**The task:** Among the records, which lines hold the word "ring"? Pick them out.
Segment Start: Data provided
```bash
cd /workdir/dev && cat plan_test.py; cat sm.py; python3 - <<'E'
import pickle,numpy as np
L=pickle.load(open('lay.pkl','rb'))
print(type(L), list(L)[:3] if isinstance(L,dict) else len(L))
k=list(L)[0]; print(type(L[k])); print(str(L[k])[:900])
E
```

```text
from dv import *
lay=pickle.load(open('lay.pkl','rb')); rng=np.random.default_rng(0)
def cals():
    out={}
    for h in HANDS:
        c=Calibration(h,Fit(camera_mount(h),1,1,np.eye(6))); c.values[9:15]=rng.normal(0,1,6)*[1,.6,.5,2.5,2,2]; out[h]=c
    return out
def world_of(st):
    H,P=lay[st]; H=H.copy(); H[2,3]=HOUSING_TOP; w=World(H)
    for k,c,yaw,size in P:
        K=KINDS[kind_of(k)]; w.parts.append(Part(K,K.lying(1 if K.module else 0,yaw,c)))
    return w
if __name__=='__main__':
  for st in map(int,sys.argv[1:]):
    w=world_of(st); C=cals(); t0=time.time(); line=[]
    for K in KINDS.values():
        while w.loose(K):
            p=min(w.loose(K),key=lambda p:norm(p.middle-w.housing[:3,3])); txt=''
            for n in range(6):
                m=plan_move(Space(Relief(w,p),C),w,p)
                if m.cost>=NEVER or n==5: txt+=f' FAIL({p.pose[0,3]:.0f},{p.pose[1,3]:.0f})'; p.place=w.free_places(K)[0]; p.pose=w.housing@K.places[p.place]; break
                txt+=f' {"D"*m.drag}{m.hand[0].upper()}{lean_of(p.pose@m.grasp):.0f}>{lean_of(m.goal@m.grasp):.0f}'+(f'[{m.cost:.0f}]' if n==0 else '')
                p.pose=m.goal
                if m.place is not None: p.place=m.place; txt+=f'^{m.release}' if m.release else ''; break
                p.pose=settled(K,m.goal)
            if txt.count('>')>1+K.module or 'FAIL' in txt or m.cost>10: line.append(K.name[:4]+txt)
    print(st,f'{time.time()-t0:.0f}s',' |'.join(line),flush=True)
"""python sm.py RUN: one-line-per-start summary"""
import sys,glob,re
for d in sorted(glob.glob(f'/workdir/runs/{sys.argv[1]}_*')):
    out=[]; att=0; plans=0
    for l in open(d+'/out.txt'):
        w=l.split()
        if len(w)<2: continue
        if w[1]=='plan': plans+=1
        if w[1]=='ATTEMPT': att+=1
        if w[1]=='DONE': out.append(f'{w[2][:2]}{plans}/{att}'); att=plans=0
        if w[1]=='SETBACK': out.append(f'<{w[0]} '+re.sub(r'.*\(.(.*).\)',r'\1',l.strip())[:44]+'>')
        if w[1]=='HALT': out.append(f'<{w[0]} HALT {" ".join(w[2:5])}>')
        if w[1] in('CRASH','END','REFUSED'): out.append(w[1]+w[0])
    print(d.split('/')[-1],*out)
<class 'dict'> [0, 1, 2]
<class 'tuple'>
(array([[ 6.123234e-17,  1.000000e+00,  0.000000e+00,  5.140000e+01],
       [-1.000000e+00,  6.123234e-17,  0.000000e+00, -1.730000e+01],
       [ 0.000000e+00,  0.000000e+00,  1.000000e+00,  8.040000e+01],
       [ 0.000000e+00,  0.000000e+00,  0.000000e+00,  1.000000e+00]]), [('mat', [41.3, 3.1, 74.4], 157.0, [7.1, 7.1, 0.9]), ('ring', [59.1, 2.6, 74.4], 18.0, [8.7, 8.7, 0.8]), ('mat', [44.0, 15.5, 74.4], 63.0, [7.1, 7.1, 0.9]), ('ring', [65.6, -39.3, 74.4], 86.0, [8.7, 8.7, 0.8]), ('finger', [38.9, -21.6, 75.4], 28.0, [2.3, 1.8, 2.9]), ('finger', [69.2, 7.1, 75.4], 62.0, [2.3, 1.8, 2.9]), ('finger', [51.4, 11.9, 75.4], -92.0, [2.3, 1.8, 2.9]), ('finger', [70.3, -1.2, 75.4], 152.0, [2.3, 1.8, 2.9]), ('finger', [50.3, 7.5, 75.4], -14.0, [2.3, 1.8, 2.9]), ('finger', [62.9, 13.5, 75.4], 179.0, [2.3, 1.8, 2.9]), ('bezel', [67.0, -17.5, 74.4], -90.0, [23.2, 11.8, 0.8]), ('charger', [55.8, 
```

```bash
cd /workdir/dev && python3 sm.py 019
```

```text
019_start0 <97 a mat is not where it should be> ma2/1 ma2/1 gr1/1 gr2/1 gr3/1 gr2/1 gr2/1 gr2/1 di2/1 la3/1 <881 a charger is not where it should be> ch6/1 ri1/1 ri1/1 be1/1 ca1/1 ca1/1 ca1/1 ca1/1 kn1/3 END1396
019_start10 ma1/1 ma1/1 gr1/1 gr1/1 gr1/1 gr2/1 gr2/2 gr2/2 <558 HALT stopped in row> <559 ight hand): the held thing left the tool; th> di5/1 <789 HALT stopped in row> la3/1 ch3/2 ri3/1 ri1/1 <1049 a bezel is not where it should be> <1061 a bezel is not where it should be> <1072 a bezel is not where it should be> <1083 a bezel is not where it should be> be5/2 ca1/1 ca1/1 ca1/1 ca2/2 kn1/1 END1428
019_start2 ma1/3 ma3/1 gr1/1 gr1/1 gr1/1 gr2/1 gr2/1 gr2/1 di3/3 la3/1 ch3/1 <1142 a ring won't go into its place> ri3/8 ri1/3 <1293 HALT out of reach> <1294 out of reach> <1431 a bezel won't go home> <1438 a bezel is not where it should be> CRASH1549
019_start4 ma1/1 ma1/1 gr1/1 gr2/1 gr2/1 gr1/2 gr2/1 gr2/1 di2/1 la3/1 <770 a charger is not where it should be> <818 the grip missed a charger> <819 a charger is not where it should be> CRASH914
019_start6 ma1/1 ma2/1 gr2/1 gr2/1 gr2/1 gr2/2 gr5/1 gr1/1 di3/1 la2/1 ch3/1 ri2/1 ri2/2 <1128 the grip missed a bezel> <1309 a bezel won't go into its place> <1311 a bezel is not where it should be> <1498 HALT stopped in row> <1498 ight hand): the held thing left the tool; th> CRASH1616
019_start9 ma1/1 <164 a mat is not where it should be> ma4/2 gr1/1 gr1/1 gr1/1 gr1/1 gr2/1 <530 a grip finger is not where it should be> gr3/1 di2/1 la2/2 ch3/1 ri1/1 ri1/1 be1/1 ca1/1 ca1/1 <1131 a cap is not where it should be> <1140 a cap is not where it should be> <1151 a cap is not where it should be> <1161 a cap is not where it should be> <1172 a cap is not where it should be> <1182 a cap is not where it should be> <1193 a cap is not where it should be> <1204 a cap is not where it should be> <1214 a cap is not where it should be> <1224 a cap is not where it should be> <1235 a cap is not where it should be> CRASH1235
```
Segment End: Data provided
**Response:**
       [ 0.000000e+00,  0.000000e+00,  0.000000e+00,  1.000000e+00]]), [('mat', [41.3, 3.1, 74.4], 157.0, [7.1, 7.1, 0.9]), ('ring', [59.1, 2.6, 74.4], 18.0, [8.7, 8.7, 0.8]), ('mat', [44.0, 15.5, 74.4], 63.0, [7.1, 7.1, 0.9]), ('ring', [65.6, -39.3, 74.4], 86.0, [8.7, 8.7, 0.8]), ('finger', [38.9, -21.6, 75.4], 28.0, [2.3, 1.8, 2.9]), ('finger', [69.2, 7.1, 75.4], 62.0, [2.3, 1.8, 2.9]), ('finger', [51.4, 11.9, 75.4], -92.0, [2.3, 1.8, 2.9]), ('finger', [70.3, -1.2, 75.4], 152.0, [2.3, 1.8, 2.9]), ('finger', [50.3, 7.5, 75.4], -14.0, [2.3, 1.8, 2.9]), ('finger', [62.9, 13.5, 75.4], 179.0, [2.3, 1.8, 2.9]), ('bezel', [67.0, -17.5, 74.4], -90.0, [23.2, 11.8, 0.8]), ('charger', [55.8, 
019_start2 ma1/3 ma3/1 gr1/1 gr1/1 gr1/1 gr2/1 gr2/1 gr2/1 di3/3 la3/1 ch3/1 <1142 a ring won't go into its place> ri3/8 ri1/3 <1293 HALT out of reach> <1294 out of reach> <1431 a bezel won't go home> <1438 a bezel is not where it should be> CRASH1549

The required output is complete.